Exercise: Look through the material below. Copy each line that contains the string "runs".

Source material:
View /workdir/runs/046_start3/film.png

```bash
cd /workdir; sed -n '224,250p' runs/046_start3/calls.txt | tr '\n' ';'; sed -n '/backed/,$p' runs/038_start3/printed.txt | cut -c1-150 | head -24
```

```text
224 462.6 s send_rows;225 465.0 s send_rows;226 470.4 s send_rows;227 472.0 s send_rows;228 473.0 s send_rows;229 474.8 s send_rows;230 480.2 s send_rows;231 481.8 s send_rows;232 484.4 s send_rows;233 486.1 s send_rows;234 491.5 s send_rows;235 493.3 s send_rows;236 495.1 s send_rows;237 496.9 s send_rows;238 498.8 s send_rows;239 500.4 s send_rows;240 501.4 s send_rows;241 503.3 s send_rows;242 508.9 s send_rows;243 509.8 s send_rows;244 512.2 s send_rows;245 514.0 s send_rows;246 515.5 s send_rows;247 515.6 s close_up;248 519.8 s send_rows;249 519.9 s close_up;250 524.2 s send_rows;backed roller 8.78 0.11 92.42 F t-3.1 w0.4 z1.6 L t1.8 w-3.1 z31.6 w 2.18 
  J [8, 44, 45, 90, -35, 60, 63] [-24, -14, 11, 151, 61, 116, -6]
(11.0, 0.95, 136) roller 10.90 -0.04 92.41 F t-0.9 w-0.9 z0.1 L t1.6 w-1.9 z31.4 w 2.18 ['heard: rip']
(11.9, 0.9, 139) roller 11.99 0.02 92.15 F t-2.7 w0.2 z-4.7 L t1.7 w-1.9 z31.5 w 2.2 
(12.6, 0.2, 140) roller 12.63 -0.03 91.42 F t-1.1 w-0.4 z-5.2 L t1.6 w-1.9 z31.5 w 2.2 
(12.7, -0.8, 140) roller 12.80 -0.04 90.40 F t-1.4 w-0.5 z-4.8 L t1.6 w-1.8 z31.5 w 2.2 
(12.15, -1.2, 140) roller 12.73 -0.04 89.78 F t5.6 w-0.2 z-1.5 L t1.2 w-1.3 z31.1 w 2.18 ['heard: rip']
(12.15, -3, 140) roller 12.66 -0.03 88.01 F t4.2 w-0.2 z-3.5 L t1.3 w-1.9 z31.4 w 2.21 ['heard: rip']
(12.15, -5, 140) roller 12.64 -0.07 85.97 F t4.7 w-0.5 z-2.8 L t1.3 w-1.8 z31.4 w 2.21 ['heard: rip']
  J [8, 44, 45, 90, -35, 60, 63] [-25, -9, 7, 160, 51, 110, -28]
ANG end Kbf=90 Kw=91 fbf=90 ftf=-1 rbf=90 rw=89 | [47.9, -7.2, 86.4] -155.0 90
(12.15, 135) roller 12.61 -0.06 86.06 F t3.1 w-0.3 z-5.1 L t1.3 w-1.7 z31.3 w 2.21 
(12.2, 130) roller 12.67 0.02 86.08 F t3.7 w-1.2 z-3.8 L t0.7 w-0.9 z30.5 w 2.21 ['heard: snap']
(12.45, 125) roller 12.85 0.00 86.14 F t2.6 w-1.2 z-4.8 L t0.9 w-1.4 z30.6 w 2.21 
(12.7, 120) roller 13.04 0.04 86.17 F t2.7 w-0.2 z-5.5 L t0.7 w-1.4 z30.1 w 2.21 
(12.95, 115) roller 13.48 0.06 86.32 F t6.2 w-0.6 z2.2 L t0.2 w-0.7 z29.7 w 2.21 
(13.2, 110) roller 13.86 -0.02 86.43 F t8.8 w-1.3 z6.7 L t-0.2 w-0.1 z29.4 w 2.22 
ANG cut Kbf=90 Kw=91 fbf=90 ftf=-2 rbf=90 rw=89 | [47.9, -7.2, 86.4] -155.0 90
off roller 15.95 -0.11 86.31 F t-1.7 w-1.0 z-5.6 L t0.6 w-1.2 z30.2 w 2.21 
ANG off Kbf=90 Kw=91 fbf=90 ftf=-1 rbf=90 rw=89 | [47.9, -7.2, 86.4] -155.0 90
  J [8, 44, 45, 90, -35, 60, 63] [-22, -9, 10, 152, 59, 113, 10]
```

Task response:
View /workdir/runs/046_start3/film.png
cd /workdir; sed -n '224,250p' runs/046_start3/calls.txt | tr '\n' ';'; sed -n '/backed/,$p' runs/038_start3/printed.txt | cut -c1-150 | head -24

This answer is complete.